On the Multicategorical Meta-Theorem and the Completeness of Restricted Algebraic Deduction Systems

TL;DR

This paper establishes categorical soundness and completeness theorems for algebraic theories, demonstrating how properties of models transfer from sets to multicategories, and introduces a semantic framework for equational deduction systems.

Contribution

It introduces a multicategorical meta-theorem that transfers model properties from sets to multicategories and constructs a semantic framework for context-structured deduction systems.

Findings

Six of eight deduction systems are complete within the category of sets.

A bijective correspondence between context structures and structure categories is established.
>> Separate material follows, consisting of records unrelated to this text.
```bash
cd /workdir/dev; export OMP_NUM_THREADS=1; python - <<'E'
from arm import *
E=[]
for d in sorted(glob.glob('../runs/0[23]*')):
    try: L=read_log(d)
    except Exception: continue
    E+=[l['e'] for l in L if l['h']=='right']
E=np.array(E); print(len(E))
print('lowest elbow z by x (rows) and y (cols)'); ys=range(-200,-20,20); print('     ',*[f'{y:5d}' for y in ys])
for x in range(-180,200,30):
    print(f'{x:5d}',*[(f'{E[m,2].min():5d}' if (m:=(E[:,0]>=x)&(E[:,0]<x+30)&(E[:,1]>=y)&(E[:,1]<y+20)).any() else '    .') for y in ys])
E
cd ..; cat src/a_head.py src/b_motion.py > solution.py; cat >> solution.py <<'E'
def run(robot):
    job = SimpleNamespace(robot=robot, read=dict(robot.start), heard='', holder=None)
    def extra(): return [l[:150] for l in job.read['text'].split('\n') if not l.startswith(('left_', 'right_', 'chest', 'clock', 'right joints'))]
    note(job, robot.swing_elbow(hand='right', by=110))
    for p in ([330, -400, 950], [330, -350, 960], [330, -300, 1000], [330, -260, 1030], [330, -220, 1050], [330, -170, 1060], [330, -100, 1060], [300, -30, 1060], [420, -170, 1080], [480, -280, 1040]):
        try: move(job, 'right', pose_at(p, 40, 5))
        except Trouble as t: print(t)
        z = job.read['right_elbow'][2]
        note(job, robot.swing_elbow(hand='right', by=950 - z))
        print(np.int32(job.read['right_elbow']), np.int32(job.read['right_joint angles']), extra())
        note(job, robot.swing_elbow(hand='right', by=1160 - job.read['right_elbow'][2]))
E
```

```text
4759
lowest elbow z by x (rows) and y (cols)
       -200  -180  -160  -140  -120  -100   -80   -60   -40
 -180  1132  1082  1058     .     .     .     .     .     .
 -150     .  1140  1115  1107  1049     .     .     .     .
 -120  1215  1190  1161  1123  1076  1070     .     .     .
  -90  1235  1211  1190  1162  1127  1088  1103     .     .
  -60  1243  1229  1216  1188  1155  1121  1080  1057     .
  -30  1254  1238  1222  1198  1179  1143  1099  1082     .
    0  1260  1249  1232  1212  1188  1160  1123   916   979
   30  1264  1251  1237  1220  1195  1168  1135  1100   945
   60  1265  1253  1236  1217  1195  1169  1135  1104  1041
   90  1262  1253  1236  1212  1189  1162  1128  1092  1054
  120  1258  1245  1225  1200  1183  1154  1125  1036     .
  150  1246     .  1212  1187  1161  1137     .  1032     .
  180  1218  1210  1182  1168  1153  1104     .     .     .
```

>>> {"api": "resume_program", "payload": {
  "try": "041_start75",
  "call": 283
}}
Each modelable context structure has a corresponding soundness and completeness theorem.

Abstract

Eight categorical soundness and completeness theorems are established within the framework of algebraic theories. Exactly six of the eight deduction systems exhibit complete semantics within the cartesian monoidal category of sets. The multicategorical meta-theorem via soundness and completeness enables the transference of properties of families of models from the cartesian monoidal category of sets to $\Delta$-multicategories $C$. A bijective correspondence $R \mapsto \Delta_R$ is made between context structures $R$ and structure categories $\Delta$, which are wide subcategories of $\textbf{FinOrd}$ consisting of finite ordinals and functions. Given a multisorted signature $\sigma$ with a context structure $R$, an equational deduction system $\vdash_R$ is constructed for $R$-theories. The models within $\Delta_R$-multicategories provide a natural semantic framework for the deduction system $\vdash_R$ for modelable context structures $R$. Each of the eight modelable context structures $R$ is linked with a soundness and completeness theorem for the deduction system $\vdash_R$.